The two main islands are the eroded remnants of volcanoes along the Cameroon volcanic line. Sao Tome, the larger and more populous, is crowned by Pico de Sao Tome at 2,024 meters, its slopes draped in rainforest that catches the Atlantic clouds. Principe to the north is older, smaller, and ringed by jagged volcanic towers and coral reefs. Both islands enjoy a hot, humid equatorial climate with heavy rainfall on their southern flanks. High endemism among birds and plants has earned Principe a UNESCO biosphere reserve designation.
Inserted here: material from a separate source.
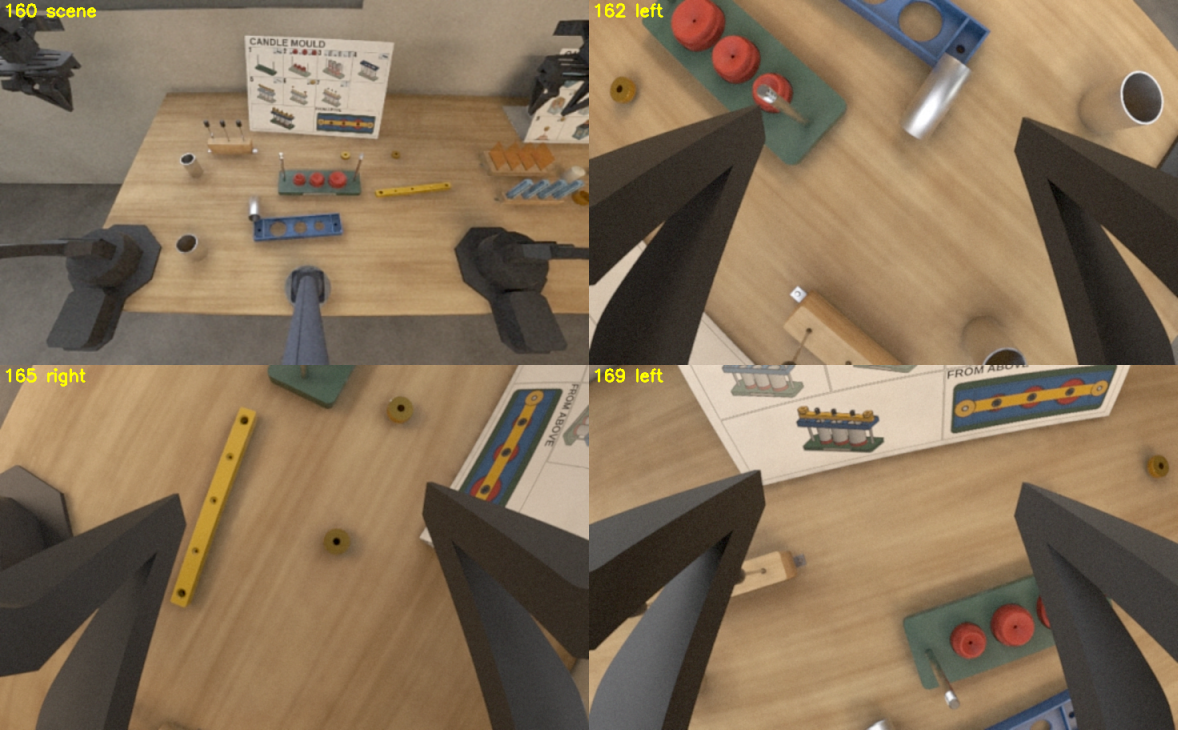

Uninhabited until Portuguese navigators arrived in the late fifteenth century, the islands were developed as sugar and later cocoa plantations worked by enslaved and forced labor, a history that shaped their creole society. Independence from Portugal came in 1975, followed by a turn from one-party socialism to multiparty democracy. The economy still leans on cocoa and increasingly on tourism, with hopes pinned on prospective offshore oil in the Gulf of Guinea. With only a couple hundred thousand residents, Sao Tome and Principe remains one of the most intimate and least-visited nations in Africa.